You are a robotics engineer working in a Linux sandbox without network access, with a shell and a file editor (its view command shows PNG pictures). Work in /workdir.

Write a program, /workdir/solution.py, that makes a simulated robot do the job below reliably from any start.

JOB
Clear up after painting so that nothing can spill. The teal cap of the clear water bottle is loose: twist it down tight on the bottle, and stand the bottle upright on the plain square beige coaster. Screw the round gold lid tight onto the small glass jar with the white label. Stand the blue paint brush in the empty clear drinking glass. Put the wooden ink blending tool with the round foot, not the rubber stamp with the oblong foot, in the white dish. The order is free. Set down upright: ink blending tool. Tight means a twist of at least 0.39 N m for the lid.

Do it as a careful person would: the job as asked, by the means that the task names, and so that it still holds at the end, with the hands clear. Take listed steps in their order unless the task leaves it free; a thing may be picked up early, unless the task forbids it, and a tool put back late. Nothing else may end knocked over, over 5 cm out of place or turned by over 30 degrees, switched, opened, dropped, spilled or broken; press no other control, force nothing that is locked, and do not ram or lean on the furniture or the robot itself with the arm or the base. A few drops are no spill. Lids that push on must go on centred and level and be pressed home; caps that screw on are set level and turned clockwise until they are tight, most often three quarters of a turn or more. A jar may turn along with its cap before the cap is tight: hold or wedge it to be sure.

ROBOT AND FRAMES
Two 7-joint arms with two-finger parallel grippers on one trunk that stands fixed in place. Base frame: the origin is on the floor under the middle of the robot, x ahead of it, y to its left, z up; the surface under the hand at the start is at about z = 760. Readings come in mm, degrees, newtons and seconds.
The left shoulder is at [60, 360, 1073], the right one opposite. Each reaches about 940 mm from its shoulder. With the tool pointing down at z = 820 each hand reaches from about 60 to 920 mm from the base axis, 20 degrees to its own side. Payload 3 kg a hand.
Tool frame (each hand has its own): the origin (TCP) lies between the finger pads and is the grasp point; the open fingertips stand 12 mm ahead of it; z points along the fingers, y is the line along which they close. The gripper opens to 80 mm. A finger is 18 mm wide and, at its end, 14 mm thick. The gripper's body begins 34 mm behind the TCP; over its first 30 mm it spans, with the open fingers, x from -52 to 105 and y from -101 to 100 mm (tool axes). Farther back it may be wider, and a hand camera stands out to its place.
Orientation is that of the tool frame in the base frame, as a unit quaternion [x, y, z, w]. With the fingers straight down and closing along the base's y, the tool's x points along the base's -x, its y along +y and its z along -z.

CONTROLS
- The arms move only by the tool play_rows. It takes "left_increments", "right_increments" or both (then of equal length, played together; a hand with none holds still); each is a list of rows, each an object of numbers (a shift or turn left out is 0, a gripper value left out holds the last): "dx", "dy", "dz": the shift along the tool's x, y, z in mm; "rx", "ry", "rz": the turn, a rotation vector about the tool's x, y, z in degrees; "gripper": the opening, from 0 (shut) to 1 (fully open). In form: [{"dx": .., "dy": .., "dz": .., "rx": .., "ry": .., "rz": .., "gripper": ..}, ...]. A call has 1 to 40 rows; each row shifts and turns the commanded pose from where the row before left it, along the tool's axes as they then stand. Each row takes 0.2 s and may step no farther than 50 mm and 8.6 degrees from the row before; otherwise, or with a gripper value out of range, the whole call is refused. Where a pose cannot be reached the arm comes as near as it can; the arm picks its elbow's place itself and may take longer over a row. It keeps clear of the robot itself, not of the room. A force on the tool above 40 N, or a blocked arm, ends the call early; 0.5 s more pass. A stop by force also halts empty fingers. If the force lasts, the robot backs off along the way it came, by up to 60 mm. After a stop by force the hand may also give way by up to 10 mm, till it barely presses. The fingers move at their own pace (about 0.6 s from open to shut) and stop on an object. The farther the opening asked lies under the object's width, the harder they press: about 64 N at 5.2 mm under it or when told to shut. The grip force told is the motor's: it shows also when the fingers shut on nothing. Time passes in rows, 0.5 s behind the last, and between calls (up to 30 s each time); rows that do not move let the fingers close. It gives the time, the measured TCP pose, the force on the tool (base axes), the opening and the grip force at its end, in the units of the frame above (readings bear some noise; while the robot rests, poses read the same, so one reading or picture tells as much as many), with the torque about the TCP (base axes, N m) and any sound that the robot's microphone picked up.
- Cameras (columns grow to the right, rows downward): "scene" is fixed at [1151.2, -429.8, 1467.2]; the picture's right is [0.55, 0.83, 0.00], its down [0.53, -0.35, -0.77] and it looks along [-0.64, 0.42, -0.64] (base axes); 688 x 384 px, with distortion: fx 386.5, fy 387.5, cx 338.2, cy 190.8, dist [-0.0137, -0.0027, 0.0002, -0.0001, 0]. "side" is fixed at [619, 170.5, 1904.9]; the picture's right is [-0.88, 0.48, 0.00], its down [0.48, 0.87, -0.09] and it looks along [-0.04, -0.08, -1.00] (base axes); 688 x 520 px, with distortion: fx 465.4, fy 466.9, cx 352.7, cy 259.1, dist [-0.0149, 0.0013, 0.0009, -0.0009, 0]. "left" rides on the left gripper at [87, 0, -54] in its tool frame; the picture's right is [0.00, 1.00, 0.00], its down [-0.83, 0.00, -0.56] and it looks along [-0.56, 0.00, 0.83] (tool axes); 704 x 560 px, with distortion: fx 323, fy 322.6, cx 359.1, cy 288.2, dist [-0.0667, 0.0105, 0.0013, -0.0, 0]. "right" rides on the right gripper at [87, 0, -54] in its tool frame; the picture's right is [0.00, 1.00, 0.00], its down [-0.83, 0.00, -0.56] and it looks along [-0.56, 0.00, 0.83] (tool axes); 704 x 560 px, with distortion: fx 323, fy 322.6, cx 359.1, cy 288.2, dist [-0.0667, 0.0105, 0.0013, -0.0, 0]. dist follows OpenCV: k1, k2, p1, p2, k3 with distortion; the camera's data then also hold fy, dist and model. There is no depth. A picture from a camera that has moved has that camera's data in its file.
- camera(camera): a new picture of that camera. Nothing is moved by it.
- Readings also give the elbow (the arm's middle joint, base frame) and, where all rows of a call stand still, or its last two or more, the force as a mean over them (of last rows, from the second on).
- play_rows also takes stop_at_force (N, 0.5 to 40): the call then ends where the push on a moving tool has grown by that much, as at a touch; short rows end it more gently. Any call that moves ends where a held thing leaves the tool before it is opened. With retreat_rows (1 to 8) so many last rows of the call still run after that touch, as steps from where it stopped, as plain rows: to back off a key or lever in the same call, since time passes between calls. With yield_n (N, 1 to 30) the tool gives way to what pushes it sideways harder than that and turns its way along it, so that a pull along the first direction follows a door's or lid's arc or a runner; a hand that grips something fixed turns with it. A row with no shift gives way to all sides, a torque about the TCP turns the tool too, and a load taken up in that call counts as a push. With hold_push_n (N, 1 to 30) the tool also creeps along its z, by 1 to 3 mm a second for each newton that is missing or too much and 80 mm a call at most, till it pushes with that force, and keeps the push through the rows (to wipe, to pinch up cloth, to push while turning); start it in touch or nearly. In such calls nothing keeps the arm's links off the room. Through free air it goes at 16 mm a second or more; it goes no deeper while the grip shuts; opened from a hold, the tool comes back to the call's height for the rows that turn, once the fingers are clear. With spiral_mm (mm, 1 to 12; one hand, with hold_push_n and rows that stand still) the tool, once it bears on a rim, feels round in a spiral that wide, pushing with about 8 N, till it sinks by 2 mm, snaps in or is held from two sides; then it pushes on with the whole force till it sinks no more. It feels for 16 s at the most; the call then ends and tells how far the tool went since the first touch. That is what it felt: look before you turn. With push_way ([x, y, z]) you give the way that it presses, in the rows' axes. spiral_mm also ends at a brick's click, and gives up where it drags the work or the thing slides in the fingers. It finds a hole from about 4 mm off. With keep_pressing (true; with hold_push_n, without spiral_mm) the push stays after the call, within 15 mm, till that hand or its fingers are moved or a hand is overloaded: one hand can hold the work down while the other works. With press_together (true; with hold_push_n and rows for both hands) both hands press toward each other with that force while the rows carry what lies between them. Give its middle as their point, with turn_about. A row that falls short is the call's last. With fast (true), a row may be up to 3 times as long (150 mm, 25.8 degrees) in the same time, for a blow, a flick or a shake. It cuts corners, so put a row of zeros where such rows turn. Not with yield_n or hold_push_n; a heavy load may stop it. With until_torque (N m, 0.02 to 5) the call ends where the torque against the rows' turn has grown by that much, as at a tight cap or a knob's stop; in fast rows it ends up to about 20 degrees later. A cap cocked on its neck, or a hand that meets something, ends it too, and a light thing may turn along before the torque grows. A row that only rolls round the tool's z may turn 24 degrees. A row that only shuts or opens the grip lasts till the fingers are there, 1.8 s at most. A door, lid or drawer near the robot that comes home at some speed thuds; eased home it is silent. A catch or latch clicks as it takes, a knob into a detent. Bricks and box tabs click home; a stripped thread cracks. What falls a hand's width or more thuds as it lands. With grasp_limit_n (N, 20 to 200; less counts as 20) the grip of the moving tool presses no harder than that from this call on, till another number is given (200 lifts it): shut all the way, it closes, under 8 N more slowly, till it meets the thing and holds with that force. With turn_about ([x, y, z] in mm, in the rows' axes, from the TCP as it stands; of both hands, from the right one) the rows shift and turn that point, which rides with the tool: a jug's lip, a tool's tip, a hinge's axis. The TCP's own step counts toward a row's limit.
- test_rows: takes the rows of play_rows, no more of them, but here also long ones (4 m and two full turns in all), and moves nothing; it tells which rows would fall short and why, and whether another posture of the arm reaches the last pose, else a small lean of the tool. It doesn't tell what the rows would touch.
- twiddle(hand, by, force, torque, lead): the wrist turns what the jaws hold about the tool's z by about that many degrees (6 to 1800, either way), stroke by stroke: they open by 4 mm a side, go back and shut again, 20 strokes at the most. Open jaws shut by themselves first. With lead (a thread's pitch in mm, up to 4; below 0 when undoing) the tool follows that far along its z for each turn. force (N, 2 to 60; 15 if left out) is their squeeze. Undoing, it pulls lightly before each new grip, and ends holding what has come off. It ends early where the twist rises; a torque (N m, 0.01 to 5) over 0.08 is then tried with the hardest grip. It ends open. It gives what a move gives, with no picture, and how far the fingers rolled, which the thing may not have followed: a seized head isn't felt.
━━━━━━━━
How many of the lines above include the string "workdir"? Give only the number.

2